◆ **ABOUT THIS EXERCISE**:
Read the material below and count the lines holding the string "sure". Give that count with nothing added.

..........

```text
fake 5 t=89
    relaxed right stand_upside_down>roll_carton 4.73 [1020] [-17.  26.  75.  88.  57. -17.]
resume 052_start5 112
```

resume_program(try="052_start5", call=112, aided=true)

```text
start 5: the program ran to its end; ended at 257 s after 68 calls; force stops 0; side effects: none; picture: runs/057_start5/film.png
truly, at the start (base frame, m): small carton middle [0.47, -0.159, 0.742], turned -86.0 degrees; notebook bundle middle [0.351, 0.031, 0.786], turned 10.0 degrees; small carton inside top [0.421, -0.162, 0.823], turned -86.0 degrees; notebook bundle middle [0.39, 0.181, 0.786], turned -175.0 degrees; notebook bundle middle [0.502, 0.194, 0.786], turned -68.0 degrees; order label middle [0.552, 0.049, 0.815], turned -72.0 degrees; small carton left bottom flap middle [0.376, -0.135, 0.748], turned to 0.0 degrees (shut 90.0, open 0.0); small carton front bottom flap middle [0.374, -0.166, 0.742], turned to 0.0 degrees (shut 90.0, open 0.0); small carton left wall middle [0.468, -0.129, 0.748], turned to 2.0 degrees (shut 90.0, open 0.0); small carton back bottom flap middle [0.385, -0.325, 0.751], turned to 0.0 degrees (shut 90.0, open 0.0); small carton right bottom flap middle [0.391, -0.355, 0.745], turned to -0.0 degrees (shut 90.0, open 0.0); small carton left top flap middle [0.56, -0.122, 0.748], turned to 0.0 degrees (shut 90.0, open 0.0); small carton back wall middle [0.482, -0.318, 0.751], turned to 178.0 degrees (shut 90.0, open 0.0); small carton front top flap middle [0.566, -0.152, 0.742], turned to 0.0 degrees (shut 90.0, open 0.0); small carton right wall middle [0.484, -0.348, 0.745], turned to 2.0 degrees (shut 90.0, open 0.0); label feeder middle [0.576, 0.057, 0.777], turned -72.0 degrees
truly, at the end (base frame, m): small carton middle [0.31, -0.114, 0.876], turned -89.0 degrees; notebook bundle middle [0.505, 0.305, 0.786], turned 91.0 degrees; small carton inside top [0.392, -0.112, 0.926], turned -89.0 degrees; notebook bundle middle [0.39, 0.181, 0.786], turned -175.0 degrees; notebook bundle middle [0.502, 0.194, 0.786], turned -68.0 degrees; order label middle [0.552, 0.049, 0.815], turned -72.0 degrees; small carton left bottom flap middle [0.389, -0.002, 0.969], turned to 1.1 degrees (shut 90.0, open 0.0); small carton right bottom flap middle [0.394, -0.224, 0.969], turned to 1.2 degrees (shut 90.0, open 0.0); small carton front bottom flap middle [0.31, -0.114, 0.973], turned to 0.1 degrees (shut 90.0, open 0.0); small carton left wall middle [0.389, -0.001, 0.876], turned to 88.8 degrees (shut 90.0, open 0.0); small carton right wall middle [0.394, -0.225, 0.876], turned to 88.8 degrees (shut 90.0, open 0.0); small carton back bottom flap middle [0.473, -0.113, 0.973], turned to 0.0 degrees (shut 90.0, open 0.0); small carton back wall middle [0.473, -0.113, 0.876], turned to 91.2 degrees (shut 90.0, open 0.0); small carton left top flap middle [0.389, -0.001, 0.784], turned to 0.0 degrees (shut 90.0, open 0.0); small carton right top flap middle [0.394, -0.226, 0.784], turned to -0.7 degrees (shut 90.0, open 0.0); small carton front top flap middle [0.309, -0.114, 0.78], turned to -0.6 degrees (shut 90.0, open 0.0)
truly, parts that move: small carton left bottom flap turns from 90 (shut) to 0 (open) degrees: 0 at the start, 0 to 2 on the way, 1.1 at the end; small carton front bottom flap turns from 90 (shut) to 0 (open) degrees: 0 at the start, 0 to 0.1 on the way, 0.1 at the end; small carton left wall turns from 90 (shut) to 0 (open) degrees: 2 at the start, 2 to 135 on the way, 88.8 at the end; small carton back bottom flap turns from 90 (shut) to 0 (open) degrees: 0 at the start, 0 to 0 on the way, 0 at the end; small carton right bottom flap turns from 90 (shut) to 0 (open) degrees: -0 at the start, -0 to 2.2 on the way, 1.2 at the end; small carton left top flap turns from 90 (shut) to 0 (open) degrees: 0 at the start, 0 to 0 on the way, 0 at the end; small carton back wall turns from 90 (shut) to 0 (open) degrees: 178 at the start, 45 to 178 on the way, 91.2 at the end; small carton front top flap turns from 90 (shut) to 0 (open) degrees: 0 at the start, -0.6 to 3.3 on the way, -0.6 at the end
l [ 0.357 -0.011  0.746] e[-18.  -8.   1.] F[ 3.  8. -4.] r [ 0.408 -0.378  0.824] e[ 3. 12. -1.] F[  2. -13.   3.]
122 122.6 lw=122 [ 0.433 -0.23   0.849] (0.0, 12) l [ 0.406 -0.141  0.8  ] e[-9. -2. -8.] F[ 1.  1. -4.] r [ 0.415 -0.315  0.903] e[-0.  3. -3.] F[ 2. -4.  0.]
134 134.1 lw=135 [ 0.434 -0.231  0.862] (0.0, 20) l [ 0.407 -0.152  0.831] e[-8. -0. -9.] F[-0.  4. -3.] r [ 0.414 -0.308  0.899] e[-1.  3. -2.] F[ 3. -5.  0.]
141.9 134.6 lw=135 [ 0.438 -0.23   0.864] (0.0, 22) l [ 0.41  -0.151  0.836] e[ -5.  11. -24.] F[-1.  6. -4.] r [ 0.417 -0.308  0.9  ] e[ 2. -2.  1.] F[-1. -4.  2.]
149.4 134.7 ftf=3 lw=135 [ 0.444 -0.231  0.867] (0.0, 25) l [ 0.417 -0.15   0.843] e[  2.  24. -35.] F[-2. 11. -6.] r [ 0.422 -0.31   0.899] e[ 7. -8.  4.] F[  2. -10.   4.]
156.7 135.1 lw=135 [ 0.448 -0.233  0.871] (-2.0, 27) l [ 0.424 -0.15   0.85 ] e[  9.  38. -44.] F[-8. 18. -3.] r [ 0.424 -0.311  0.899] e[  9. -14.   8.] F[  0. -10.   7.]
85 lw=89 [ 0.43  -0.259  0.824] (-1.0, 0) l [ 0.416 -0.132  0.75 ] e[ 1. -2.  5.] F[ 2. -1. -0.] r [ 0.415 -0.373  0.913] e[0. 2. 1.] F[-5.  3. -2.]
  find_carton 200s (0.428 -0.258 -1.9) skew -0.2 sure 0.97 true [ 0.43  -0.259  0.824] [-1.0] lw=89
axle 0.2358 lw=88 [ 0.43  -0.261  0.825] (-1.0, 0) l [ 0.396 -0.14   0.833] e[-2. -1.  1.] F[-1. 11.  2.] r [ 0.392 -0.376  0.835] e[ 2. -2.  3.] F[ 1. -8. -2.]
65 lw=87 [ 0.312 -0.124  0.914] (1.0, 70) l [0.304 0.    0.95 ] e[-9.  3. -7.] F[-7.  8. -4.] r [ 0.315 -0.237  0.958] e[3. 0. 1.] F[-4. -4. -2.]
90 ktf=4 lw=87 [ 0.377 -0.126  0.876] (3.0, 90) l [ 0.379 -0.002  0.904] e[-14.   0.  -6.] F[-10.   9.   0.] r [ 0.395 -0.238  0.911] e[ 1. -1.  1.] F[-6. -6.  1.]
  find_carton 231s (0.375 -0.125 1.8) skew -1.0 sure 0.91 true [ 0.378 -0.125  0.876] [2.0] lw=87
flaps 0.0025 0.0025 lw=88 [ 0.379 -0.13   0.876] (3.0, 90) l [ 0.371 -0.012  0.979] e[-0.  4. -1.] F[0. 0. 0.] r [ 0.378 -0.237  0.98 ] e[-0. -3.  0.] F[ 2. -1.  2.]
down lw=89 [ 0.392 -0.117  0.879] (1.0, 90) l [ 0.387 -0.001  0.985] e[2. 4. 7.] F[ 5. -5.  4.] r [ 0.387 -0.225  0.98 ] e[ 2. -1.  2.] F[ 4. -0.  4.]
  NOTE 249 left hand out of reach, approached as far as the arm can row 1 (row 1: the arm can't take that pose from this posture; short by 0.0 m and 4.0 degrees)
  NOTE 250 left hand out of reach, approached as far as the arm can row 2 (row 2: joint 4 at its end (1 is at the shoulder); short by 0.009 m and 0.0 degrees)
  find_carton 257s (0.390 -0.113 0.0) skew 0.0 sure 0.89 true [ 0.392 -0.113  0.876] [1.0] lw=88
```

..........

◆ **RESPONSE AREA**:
3